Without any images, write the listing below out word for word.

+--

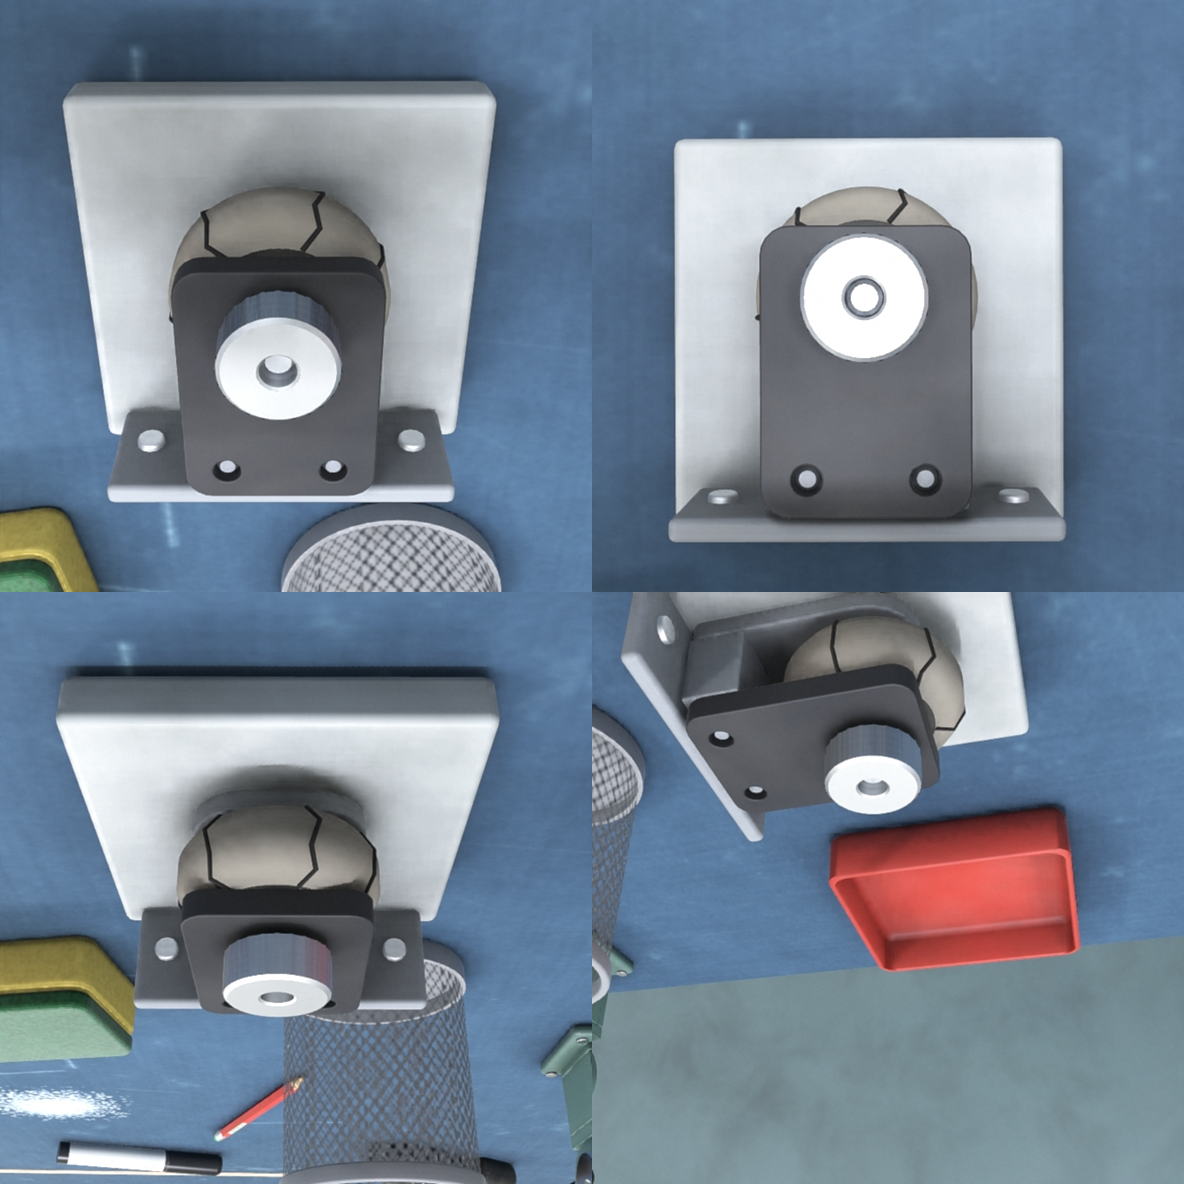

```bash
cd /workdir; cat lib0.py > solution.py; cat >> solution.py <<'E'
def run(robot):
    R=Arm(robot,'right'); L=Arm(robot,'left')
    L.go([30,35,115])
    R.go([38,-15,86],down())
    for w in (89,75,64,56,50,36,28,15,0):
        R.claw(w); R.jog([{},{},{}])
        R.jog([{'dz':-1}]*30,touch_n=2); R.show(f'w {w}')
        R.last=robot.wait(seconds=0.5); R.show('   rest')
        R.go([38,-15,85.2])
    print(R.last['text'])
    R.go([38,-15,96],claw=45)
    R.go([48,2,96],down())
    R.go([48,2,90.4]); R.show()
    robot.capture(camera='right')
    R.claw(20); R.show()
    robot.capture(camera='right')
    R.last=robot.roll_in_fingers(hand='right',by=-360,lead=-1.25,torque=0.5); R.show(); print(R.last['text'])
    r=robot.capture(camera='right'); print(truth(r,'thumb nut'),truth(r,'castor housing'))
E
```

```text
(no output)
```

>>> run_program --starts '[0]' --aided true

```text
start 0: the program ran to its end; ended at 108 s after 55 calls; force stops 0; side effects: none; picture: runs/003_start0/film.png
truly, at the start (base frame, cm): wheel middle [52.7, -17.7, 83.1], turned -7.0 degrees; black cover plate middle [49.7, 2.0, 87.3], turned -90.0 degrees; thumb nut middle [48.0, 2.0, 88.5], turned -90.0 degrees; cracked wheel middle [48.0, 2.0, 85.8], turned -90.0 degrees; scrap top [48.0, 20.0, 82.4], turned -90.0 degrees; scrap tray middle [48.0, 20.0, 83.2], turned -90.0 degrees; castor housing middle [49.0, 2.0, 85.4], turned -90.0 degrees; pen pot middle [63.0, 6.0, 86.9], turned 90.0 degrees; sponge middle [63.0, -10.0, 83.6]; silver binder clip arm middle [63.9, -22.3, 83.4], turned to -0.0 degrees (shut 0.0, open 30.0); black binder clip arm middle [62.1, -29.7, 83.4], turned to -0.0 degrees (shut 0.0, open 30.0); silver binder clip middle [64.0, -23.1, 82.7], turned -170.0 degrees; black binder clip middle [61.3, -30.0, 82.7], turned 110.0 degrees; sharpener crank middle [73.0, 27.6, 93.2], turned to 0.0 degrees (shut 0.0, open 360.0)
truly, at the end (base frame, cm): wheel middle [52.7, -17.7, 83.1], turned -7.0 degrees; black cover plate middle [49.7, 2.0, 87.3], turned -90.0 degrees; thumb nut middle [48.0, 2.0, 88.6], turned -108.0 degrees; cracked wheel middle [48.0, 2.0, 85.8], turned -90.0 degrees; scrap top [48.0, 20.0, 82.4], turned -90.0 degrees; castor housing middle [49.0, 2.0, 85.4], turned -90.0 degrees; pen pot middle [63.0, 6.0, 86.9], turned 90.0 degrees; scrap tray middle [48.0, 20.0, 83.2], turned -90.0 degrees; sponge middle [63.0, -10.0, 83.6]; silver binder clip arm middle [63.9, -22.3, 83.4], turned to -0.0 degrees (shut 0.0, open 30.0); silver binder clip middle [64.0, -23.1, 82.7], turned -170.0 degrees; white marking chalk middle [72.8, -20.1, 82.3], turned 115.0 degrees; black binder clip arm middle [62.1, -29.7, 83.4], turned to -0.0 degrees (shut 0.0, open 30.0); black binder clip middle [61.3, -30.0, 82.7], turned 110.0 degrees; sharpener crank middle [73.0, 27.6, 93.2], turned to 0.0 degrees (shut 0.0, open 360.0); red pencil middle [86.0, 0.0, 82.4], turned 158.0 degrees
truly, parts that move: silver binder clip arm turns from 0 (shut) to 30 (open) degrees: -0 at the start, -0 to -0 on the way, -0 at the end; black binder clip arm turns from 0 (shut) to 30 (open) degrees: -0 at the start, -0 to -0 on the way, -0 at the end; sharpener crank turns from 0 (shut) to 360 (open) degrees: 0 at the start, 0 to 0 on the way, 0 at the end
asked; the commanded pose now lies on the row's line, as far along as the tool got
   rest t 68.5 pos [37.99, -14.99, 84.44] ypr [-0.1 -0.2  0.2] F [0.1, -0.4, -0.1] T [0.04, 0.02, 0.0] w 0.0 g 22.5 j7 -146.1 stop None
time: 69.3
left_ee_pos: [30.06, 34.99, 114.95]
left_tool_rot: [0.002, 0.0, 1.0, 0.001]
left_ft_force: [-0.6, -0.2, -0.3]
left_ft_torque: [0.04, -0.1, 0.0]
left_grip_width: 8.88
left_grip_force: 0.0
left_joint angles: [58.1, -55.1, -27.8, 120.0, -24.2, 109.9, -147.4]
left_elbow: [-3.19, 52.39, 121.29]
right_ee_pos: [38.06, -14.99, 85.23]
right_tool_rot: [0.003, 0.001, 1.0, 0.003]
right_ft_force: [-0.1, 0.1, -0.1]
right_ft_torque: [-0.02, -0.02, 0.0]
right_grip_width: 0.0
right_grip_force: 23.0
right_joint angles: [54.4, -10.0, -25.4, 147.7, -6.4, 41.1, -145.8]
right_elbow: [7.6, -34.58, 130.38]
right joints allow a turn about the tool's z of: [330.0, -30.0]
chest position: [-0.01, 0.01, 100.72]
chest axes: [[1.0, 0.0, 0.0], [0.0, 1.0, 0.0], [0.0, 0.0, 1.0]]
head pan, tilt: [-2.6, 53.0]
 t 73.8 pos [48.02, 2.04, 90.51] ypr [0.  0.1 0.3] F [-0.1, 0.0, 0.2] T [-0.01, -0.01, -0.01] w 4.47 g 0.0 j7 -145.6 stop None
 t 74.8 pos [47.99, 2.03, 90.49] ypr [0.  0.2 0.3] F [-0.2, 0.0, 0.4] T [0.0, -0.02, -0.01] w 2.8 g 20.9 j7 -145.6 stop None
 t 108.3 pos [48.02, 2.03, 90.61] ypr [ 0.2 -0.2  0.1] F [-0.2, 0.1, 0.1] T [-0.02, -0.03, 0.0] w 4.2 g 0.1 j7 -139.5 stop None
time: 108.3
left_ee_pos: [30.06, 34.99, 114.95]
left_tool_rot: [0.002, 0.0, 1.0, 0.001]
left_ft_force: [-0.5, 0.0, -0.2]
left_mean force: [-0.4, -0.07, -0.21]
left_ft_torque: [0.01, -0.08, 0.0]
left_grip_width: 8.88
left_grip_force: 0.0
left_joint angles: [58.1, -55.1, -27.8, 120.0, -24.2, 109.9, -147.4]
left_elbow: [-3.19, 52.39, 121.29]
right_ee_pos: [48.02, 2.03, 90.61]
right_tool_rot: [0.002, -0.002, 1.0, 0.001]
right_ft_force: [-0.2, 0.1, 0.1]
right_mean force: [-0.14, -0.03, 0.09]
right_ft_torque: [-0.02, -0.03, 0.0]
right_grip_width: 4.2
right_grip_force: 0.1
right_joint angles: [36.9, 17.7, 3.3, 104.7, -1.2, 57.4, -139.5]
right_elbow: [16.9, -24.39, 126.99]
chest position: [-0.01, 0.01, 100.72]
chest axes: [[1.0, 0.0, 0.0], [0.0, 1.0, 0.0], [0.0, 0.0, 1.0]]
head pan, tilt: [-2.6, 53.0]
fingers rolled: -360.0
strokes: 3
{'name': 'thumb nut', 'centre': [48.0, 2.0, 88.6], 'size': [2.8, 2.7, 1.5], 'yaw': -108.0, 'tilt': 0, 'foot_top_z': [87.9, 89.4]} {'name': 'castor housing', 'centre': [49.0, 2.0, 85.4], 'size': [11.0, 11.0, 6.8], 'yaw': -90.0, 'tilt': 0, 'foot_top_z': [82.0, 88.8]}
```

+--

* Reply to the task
```bash
cd /workdir; cat lib0.py > solution.py; cat >> solution.py <<'E'
def run(robot):
    R=Arm(robot,'right'); L=Arm(robot,'left')
    L.go([30,35,115])
    R.go([38,-15,86],down())
    for w in (89,75,64,56,50,36,28,15,0):
        R.claw(w); R.jog([{},{},{}])
        R.jog([{'dz':-1}]*30,touch_n=2); R.show(f'w {w}')
        R.last=robot.wait(seconds=0.5); R.show('   rest')
        R.go([38,-15,85.2])
    print(R.last['text'])
    R.go([38,-15,96],claw=45)
    R.go([48,2,96],down())
    R.go([48,2,90.4]); R.show()
    robot.capture(camera='right')
    R.claw(20); R.show()
    robot.capture(camera='right')
    R.last=robot.roll_in_fingers(hand='right',by=-360,lead=-1.25,torque=0.5); R.show(); print(R.last['text'])
    r=robot.capture(camera='right'); print(truth(r,'thumb nut'),truth(r,'castor housing'))
E
```

```text
(no output)
```

>>> run_program --starts '[0]' --aided true

```text
start 0: the program ran to its end; ended at 108 s after 55 calls; force stops 0; side effects: none; picture: runs/003_start0/film.png
truly, at the start (base frame, cm): wheel middle [52.7, -17.7, 83.1], turned -7.0 degrees; black cover plate middle [49.7, 2.0, 87.3], turned -90.0 degrees; thumb nut middle [48.0, 2.0, 88.5], turned -90.0 degrees; cracked wheel middle [48.0, 2.0, 85.8], turned -90.0 degrees; scrap top [48.0, 20.0, 82.4], turned -90.0 degrees; scrap tray middle [48.0, 20.0, 83.2], turned -90.0 degrees; castor housing middle [49.0, 2.0, 85.4], turned -90.0 degrees; pen pot middle [63.0, 6.0, 86.9], turned 90.0 degrees; sponge middle [63.0, -10.0, 83.6]; silver binder clip arm middle [63.9, -22.3, 83.4], turned to -0.0 degrees (shut 0.0, open 30.0); black binder clip arm middle [62.1, -29.7, 83.4], turned to -0.0 degrees (shut 0.0, open 30.0); silver binder clip middle [64.0, -23.1, 82.7], turned -170.0 degrees; black binder clip middle [61.3, -30.0, 82.7], turned 110.0 degrees; sharpener crank middle [73.0, 27.6, 93.2], turned to 0.0 degrees (shut 0.0, open 360.0)
truly, at the end (base frame, cm): wheel middle [52.7, -17.7, 83.1], turned -7.0 degrees; black cover plate middle [49.7, 2.0, 87.3], turned -90.0 degrees; thumb nut middle [48.0, 2.0, 88.6], turned -108.0 degrees; cracked wheel middle [48.0, 2.0, 85.8], turned -90.0 degrees; scrap top [48.0, 20.0, 82.4], turned -90.0 degrees; castor housing middle [49.0, 2.0, 85.4], turned -90.0 degrees; pen pot middle [63.0, 6.0, 86.9], turned 90.0 degrees; scrap tray middle [48.0, 20.0, 83.2], turned -90.0 degrees; sponge middle [63.0, -10.0, 83.6]; silver binder clip arm middle [63.9, -22.3, 83.4], turned to -0.0 degrees (shut 0.0, open 30.0); silver binder clip middle [64.0, -23.1, 82.7], turned -170.0 degrees; white marking chalk middle [72.8, -20.1, 82.3], turned 115.0 degrees; black binder clip arm middle [62.1, -29.7, 83.4], turned to -0.0 degrees (shut 0.0, open 30.0); black binder clip middle [61.3, -30.0, 82.7], turned 110.0 degrees; sharpener crank middle [73.0, 27.6, 93.2], turned to 0.0 degrees (shut 0.0, open 360.0); red pencil middle [86.0, 0.0, 82.4], turned 158.0 degrees
truly, parts that move: silver binder clip arm turns from 0 (shut) to 30 (open) degrees: -0 at the start, -0 to -0 on the way, -0 at the end; black binder clip arm turns from 0 (shut) to 30 (open) degrees: -0 at the start, -0 to -0 on the way, -0 at the end; sharpener crank turns from 0 (shut) to 360 (open) degrees: 0 at the start, 0 to 0 on the way, 0 at the end
asked; the commanded pose now lies on the row's line, as far along as the tool got
   rest t 68.5 pos [37.99, -14.99, 84.44] ypr [-0.1 -0.2  0.2] F [0.1, -0.4, -0.1] T [0.04, 0.02, 0.0] w 0.0 g 22.5 j7 -146.1 stop None
time: 69.3
left_ee_pos: [30.06, 34.99, 114.95]
left_tool_rot: [0.002, 0.0, 1.0, 0.001]
left_ft_force: [-0.6, -0.2, -0.3]
left_ft_torque: [0.04, -0.1, 0.0]
left_grip_width: 8.88
left_grip_force: 0.0
left_joint angles: [58.1, -55.1, -27.8, 120.0, -24.2, 109.9, -147.4]
left_elbow: [-3.19, 52.39, 121.29]
right_ee_pos: [38.06, -14.99, 85.23]
right_tool_rot: [0.003, 0.001, 1.0, 0.003]
right_ft_force: [-0.1, 0.1, -0.1]
right_ft_torque: [-0.02, -0.02, 0.0]
right_grip_width: 0.0
right_grip_force: 23.0
right_joint angles: [54.4, -10.0, -25.4, 147.7, -6.4, 41.1, -145.8]
right_elbow: [7.6, -34.58, 130.38]
right joints allow a turn about the tool's z of: [330.0, -30.0]
chest position: [-0.01, 0.01, 100.72]
chest axes: [[1.0, 0.0, 0.0], [0.0, 1.0, 0.0], [0.0, 0.0, 1.0]]
head pan, tilt: [-2.6, 53.0]
 t 73.8 pos [48.02, 2.04, 90.51] ypr [0.  0.1 0.3] F [-0.1, 0.0, 0.2] T [-0.01, -0.01, -0.01] w 4.47 g 0.0 j7 -145.6 stop None
 t 74.8 pos [47.99, 2.03, 90.49] ypr [0.  0.2 0.3] F [-0.2, 0.0, 0.4] T [0.0, -0.02, -0.01] w 2.8 g 20.9 j7 -145.6 stop None
 t 108.3 pos [48.02, 2.03, 90.61] ypr [ 0.2 -0.2  0.1] F [-0.2, 0.1, 0.1] T [-0.02, -0.03, 0.0] w 4.2 g 0.1 j7 -139.5 stop None
time: 108.3
left_ee_pos: [30.06, 34.99, 114.95]
left_tool_rot: [0.002, 0.0, 1.0, 0.001]
left_ft_force: [-0.5, 0.0, -0.2]
left_mean force: [-0.4, -0.07, -0.21]
left_ft_torque: [0.01, -0.08, 0.0]
left_grip_width: 8.88
left_grip_force: 0.0
left_joint angles: [58.1, -55.1, -27.8, 120.0, -24.2, 109.9, -147.4]
left_elbow: [-3.19, 52.39, 121.29]
right_ee_pos: [48.02, 2.03, 90.61]
right_tool_rot: [0.002, -0.002, 1.0, 0.001]
right_ft_force: [-0.2, 0.1, 0.1]
right_mean force: [-0.14, -0.03, 0.09]
right_ft_torque: [-0.02, -0.03, 0.0]
right_grip_width: 4.2
right_grip_force: 0.1
right_joint angles: [36.9, 17.7, 3.3, 104.7, -1.2, 57.4, -139.5]
right_elbow: [16.9, -24.39, 126.99]
chest position: [-0.01, 0.01, 100.72]
chest axes: [[1.0, 0.0, 0.0], [0.0, 1.0, 0.0], [0.0, 0.0, 1.0]]
head pan, tilt: [-2.6, 53.0]
fingers rolled: -360.0
strokes: 3
{'name': 'thumb nut', 'centre': [48.0, 2.0, 88.6], 'size': [2.8, 2.7, 1.5], 'yaw': -108.0, 'tilt': 0, 'foot_top_z': [87.9, 89.4]} {'name': 'castor housing', 'centre': [49.0, 2.0, 85.4], 'size': [11.0, 11.0, 6.8], 'yaw': -90.0, 'tilt': 0, 'foot_top_z': [82.0, 88.8]}
```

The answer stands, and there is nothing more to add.